La speranza ha anche una natura (e forza) performativa. Non si limita ad alimentare o a dare un profilo a una certa rappresentazione della realtà nella mente, più o meno ottimistica o pessimistica, ma ha un effetto trasformativo sulla realtà poiché spinge gli individui a impegnarsi e a battersi per ottenere un certo bene o scopo. Confidare in un determinato futuro può agevolarne l’arrivo, proprio come chi va in cerca di amici mostrandosi affabile li troverà più facilmente dello scontroso oppure chi confida di superare un esame e studia bene avrà più possibilità di riuscirci, mentre chi dubita di guarire da una malattia corre un maggior rischio di soccomberle rispetto a chi non lo fa. Comportarsi come se non ci fosse possibilità di successo può finire per garantirne l’assenza.


La speranza è essa stessa un bene?

Sì, ci indirizza sempre, in qualche modo, all’autorealizzazione, concorrendo al nostro benessere. Se pensiamo alla finitudine dell’essere umano, nessuno di noi agirebbe se pensasse che ogni giorno fosse l’ultimo. Al contrario, la speranza ci fa andare avanti perché riteniamo che ci sia sempre un giorno in più per fare le nostre cose, un giorno in più per stare con gli affetti personali, un giorno in più per raggiungere una meta. Non solo, questo sentimento è anche un bene relazionale: contribuisce a creare dei legami tra le persone, che ambiscono allo stesso scopo.


È anche passione?

Rispetto alle emozioni, le passioni sono stati affettivi più strutturati e durevoli. E, infatti, la speranza non si può identificare in uno stato emozionale improvviso che ci travolge ma in uno stato affettivo più persistente che si consolida con il tempo e che può essere nutrito con un certo atteggiamento.


Dove nasce?

Ci sono tre luoghi per eccellenza nei quali si forma e si alimenta la speranza. Il primo è la nascita di un nuovo sistema d’idee: testimonia che il mondo non è destinato alla ripetizione del sempre uguale e alla decrepitezza, e questo ci rende positivi e aperti. Il secondo è la cura dell’altro, e l’esempio più lampante e pratico è il genitore che cresce un figlio. Lo fa non solo per difendere e preservarne la vita per come essa è, ma anche per cercare di realizzare la sua migliore forma possibile, cioè intenderla in una prospettiva futura. Il terzo, infine, grande luogo del sociale dove germoglia e cresce è il lavoro a cui sono collegate molti ideali umani: quello di una vita dignitosa per se stessi e la propria famiglia; la realizzazione personale e il contributo che ognuno apporta alla costruzione della società attraverso la “fattura” di prodotti e servizi utili ad altri.

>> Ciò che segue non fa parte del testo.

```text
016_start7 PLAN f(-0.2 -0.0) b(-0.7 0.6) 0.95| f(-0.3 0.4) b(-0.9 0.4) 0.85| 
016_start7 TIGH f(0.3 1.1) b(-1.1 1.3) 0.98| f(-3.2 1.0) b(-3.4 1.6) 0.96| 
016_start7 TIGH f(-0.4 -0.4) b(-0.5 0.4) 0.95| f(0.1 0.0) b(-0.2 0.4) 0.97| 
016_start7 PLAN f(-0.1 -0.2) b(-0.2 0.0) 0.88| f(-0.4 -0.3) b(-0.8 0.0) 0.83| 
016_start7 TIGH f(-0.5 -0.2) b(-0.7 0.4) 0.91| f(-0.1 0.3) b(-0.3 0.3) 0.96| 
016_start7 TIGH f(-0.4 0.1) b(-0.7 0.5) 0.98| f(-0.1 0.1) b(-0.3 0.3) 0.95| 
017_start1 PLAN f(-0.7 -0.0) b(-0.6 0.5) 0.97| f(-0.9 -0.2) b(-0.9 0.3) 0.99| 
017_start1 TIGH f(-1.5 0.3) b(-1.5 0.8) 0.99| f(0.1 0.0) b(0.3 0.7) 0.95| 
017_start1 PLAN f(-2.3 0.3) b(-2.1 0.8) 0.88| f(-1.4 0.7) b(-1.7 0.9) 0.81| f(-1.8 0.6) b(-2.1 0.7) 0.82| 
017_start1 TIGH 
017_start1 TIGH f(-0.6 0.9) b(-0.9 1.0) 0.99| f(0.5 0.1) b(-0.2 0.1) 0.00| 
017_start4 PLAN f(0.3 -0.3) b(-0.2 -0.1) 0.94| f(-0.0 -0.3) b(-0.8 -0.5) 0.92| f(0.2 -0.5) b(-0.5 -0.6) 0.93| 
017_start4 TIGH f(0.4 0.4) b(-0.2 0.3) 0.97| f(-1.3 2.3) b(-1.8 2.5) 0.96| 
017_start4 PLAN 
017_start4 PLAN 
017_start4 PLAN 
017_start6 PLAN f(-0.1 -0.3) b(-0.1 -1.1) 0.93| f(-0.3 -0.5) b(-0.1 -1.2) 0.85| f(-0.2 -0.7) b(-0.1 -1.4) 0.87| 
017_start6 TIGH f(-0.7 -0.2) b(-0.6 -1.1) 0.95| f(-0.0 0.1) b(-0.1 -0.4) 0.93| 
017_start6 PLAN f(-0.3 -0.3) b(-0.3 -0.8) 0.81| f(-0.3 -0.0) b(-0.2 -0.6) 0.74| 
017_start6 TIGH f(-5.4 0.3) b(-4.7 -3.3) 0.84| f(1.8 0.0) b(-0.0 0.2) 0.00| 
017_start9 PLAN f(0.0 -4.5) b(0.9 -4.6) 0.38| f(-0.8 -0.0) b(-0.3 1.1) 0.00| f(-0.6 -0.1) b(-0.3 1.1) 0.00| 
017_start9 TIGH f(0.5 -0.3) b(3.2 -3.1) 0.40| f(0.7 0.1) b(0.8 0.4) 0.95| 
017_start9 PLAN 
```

Perché passione “del possibile”, come s’afferma nel titolo del libro?

La speranza è una roulette russa: ciò che vogliamo può succedere o no, il possibile è legato al livello di motivazione dell’individuo e alla volontà che ci mette nel raggiungere questo fine. Ci sprona a rimetterci in gioco in un percorso fatto anche di ansie, paure, dubbi, delusioni e disillusioni. Con traiettorie plurime: ogni volta che agiamo, siamo pronti a trovare qualcosa di nuovo, di noi, degli altri, del mondo. La speranza, infatti, è dinamicità, prassi, azione. Se non fosse così, le grandi scoperte scientifiche non ci sarebbero state e nemmeno il progresso.


Speranza, un sentimento che non ha età

La speranza non dovrebbe abbandonarci mai? «Sì, deve essere di tutti, e non solo delle classi giovani», risponde la professoressa Mangone. «È vero che è rivolta al futuro, con gli anni sempre più di breve termine, ma è altrettanto vero che è il passaggio di testimone ad azzerare le differenze anagrafiche. Infatti, se i giovani ripongono le loro speranze portando avanti direttamente i loro progetti di vita, gli over 60 possono proiettarle stando vicino a chi ha tanti anni meno di loro».